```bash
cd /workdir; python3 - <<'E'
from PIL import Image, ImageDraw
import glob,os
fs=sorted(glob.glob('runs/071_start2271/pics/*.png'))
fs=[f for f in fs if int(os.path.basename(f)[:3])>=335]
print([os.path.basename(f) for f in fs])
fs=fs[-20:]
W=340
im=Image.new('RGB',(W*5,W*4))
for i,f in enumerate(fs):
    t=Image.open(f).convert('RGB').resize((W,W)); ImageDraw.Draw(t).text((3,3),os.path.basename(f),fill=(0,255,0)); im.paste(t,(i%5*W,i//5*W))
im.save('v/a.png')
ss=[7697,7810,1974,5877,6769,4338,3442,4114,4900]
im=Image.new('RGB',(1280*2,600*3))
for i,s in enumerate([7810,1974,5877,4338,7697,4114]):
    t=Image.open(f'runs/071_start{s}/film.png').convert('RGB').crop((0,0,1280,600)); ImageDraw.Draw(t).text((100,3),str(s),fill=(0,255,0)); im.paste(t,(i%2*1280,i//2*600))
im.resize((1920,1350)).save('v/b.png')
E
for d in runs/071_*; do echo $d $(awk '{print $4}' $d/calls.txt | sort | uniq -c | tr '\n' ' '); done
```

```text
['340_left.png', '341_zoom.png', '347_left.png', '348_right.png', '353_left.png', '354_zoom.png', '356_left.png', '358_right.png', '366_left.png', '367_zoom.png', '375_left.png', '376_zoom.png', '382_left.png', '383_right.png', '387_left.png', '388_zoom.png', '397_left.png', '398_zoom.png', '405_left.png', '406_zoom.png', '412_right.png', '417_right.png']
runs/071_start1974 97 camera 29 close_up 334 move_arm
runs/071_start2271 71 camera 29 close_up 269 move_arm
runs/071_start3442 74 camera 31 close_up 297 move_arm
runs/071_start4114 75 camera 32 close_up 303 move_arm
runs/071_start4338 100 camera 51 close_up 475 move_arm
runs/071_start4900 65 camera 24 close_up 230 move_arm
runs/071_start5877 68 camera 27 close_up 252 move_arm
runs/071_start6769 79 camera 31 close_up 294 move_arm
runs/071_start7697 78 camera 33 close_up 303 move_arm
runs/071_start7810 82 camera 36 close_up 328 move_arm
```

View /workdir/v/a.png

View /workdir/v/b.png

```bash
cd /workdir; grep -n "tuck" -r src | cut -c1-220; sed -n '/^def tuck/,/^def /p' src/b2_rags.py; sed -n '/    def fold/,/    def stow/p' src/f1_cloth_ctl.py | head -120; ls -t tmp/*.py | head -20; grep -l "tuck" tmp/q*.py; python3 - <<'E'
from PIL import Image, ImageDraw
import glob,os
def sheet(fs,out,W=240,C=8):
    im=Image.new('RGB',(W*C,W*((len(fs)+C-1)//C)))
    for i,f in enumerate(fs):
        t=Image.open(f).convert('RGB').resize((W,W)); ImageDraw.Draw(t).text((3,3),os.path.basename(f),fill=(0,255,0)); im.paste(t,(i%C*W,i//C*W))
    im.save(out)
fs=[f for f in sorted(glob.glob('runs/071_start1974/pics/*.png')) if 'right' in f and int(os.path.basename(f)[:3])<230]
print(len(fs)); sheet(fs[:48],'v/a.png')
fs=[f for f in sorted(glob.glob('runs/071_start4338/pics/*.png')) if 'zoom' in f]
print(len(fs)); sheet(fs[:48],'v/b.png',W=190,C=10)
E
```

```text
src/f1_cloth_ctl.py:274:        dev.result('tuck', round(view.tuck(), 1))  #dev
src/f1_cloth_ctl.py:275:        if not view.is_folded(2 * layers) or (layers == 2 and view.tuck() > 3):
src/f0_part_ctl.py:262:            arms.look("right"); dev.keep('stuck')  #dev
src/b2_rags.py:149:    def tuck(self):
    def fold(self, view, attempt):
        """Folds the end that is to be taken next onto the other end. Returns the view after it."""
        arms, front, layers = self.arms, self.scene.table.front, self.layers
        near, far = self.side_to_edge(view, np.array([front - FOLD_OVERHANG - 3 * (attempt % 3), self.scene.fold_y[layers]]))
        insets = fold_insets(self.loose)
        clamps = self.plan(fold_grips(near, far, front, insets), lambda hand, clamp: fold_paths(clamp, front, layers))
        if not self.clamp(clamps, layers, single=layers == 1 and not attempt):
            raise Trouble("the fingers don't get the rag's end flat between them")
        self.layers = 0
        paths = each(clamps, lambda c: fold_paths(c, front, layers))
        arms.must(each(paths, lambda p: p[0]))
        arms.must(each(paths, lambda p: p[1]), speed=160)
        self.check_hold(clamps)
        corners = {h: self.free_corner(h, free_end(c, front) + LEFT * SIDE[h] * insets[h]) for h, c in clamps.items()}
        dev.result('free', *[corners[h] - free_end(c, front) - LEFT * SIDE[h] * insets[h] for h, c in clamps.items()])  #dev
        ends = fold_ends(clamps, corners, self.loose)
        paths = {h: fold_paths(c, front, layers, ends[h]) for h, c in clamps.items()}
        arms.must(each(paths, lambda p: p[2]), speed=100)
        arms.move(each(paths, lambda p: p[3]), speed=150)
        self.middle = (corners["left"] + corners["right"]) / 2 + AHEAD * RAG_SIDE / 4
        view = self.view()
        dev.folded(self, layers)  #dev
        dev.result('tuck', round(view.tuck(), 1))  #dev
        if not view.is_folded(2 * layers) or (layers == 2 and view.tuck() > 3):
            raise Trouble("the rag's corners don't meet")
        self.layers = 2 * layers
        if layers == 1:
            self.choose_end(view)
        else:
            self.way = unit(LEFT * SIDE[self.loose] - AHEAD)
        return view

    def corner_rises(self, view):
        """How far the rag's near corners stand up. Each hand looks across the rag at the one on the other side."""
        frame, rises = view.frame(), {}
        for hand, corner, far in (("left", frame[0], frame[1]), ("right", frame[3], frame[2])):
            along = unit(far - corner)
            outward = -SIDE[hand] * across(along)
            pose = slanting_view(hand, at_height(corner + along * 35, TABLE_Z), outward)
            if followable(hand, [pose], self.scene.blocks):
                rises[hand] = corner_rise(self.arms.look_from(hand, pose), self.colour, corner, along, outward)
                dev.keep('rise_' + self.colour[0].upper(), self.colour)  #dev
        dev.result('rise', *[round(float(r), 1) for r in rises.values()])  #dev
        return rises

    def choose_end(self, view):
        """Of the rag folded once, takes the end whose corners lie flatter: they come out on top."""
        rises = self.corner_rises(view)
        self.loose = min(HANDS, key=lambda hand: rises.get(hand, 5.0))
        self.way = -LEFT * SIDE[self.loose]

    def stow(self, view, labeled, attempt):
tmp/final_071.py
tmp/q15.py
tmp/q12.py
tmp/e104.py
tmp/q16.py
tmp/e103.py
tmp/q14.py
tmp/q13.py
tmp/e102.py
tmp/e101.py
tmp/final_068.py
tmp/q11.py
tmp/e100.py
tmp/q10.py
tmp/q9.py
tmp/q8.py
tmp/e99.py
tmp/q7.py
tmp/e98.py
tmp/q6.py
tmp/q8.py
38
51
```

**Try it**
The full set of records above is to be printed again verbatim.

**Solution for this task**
```bash
cd /workdir; python3 - <<'E'
from PIL import Image, ImageDraw
import glob,os
fs=sorted(glob.glob('runs/071_start2271/pics/*.png'))
fs=[f for f in fs if int(os.path.basename(f)[:3])>=335]
print([os.path.basename(f) for f in fs])
fs=fs[-20:]
W=340
im=Image.new('RGB',(W*5,W*4))
for i,f in enumerate(fs):
    t=Image.open(f).convert('RGB').resize((W,W)); ImageDraw.Draw(t).text((3,3),os.path.basename(f),fill=(0,255,0)); im.paste(t,(i%5*W,i//5*W))
im.save('v/a.png')
ss=[7697,7810,1974,5877,6769,4338,3442,4114,4900]
im=Image.new('RGB',(1280*2,600*3))
for i,s in enumerate([7810,1974,5877,4338,7697,4114]):
    t=Image.open(f'runs/071_start{s}/film.png').convert('RGB').crop((0,0,1280,600)); ImageDraw.Draw(t).text((100,3),str(s),fill=(0,255,0)); im.paste(t,(i%2*1280,i//2*600))
im.resize((1920,1350)).save('v/b.png')
E
for d in runs/071_*; do echo $d $(awk '{print $4}' $d/calls.txt | sort | uniq -c | tr '\n' ' '); done
```

```text
['340_left.png', '341_zoom.png', '347_left.png', '348_right.png', '353_left.png', '354_zoom.png', '356_left.png', '358_right.png', '366_left.png', '367_zoom.png', '375_left.png', '376_zoom.png', '382_left.png', '383_right.png', '387_left.png', '388_zoom.png', '397_left.png', '398_zoom.png', '405_left.png', '406_zoom.png', '412_right.png', '417_right.png']
runs/071_start1974 97 camera 29 close_up 334 move_arm
runs/071_start2271 71 camera 29 close_up 269 move_arm
runs/071_start3442 74 camera 31 close_up 297 move_arm
runs/071_start4114 75 camera 32 close_up 303 move_arm
runs/071_start4338 100 camera 51 close_up 475 move_arm
runs/071_start4900 65 camera 24 close_up 230 move_arm
runs/071_start5877 68 camera 27 close_up 252 move_arm
runs/071_start6769 79 camera 31 close_up 294 move_arm
runs/071_start7697 78 camera 33 close_up 303 move_arm
runs/071_start7810 82 camera 36 close_up 328 move_arm
```

View /workdir/v/a.png

View /workdir/v/b.png

```bash
cd /workdir; grep -n "tuck" -r src | cut -c1-220; sed -n '/^def tuck/,/^def /p' src/b2_rags.py; sed -n '/    def fold/,/    def stow/p' src/f1_cloth_ctl.py | head -120; ls -t tmp/*.py | head -20; grep -l "tuck" tmp/q*.py; python3 - <<'E'
from PIL import Image, ImageDraw
import glob,os
def sheet(fs,out,W=240,C=8):
    im=Image.new('RGB',(W*C,W*((len(fs)+C-1)//C)))
    for i,f in enumerate(fs):
        t=Image.open(f).convert('RGB').resize((W,W)); ImageDraw.Draw(t).text((3,3),os.path.basename(f),fill=(0,255,0)); im.paste(t,(i%C*W,i//C*W))
    im.save(out)
fs=[f for f in sorted(glob.glob('runs/071_start1974/pics/*.png')) if 'right' in f and int(os.path.basename(f)[:3])<230]
print(len(fs)); sheet(fs[:48],'v/a.png')
fs=[f for f in sorted(glob.glob('runs/071_start4338/pics/*.png')) if 'zoom' in f]
print(len(fs)); sheet(fs[:48],'v/b.png',W=190,C=10)
E
```

```text
src/f1_cloth_ctl.py:274:        dev.result('tuck', round(view.tuck(), 1))  #dev
src/f1_cloth_ctl.py:275:        if not view.is_folded(2 * layers) or (layers == 2 and view.tuck() > 3):
src/f0_part_ctl.py:262:            arms.look("right"); dev.keep('stuck')  #dev
src/b2_rags.py:149:    def tuck(self):
    def fold(self, view, attempt):
        """Folds the end that is to be taken next onto the other end. Returns the view after it."""
        arms, front, layers = self.arms, self.scene.table.front, self.layers
        near, far = self.side_to_edge(view, np.array([front - FOLD_OVERHANG - 3 * (attempt % 3), self.scene.fold_y[layers]]))
        insets = fold_insets(self.loose)
        clamps = self.plan(fold_grips(near, far, front, insets), lambda hand, clamp: fold_paths(clamp, front, layers))
        if not self.clamp(clamps, layers, single=layers == 1 and not attempt):
            raise Trouble("the fingers don't get the rag's end flat between them")
        self.layers = 0
        paths = each(clamps, lambda c: fold_paths(c, front, layers))
        arms.must(each(paths, lambda p: p[0]))
        arms.must(each(paths, lambda p: p[1]), speed=160)
        self.check_hold(clamps)
        corners = {h: self.free_corner(h, free_end(c, front) + LEFT * SIDE[h] * insets[h]) for h, c in clamps.items()}
        dev.result('free', *[corners[h] - free_end(c, front) - LEFT * SIDE[h] * insets[h] for h, c in clamps.items()])  #dev
        ends = fold_ends(clamps, corners, self.loose)
        paths = {h: fold_paths(c, front, layers, ends[h]) for h, c in clamps.items()}
        arms.must(each(paths, lambda p: p[2]), speed=100)
        arms.move(each(paths, lambda p: p[3]), speed=150)
        self.middle = (corners["left"] + corners["right"]) / 2 + AHEAD * RAG_SIDE / 4
        view = self.view()
        dev.folded(self, layers)  #dev
        dev.result('tuck', round(view.tuck(), 1))  #dev
        if not view.is_folded(2 * layers) or (layers == 2 and view.tuck() > 3):
            raise Trouble("the rag's corners don't meet")
        self.layers = 2 * layers
        if layers == 1:
            self.choose_end(view)
        else:
            self.way = unit(LEFT * SIDE[self.loose] - AHEAD)
        return view

    def corner_rises(self, view):
        """How far the rag's near corners stand up. Each hand looks across the rag at the one on the other side."""
        frame, rises = view.frame(), {}
        for hand, corner, far in (("left", frame[0], frame[1]), ("right", frame[3], frame[2])):
            along = unit(far - corner)
            outward = -SIDE[hand] * across(along)
            pose = slanting_view(hand, at_height(corner + along * 35, TABLE_Z), outward)
            if followable(hand, [pose], self.scene.blocks):
                rises[hand] = corner_rise(self.arms.look_from(hand, pose), self.colour, corner, along, outward)
                dev.keep('rise_' + self.colour[0].upper(), self.colour)  #dev
        dev.result('rise', *[round(float(r), 1) for r in rises.values()])  #dev
        return rises

    def choose_end(self, view):
        """Of the rag folded once, takes the end whose corners lie flatter: they come out on top."""
        rises = self.corner_rises(view)
        self.loose = min(HANDS, key=lambda hand: rises.get(hand, 5.0))
        self.way = -LEFT * SIDE[self.loose]

    def stow(self, view, labeled, attempt):
tmp/final_071.py
tmp/q15.py
tmp/q12.py
tmp/e104.py
tmp/q16.py
tmp/e103.py
tmp/q14.py
tmp/q13.py
tmp/e102.py
tmp/e101.py
tmp/final_068.py
tmp/q11.py
tmp/e100.py
tmp/q10.py
tmp/q9.py
tmp/q8.py
tmp/e99.py
tmp/q7.py
tmp/e98.py
tmp/q6.py
tmp/q8.py
38
51
```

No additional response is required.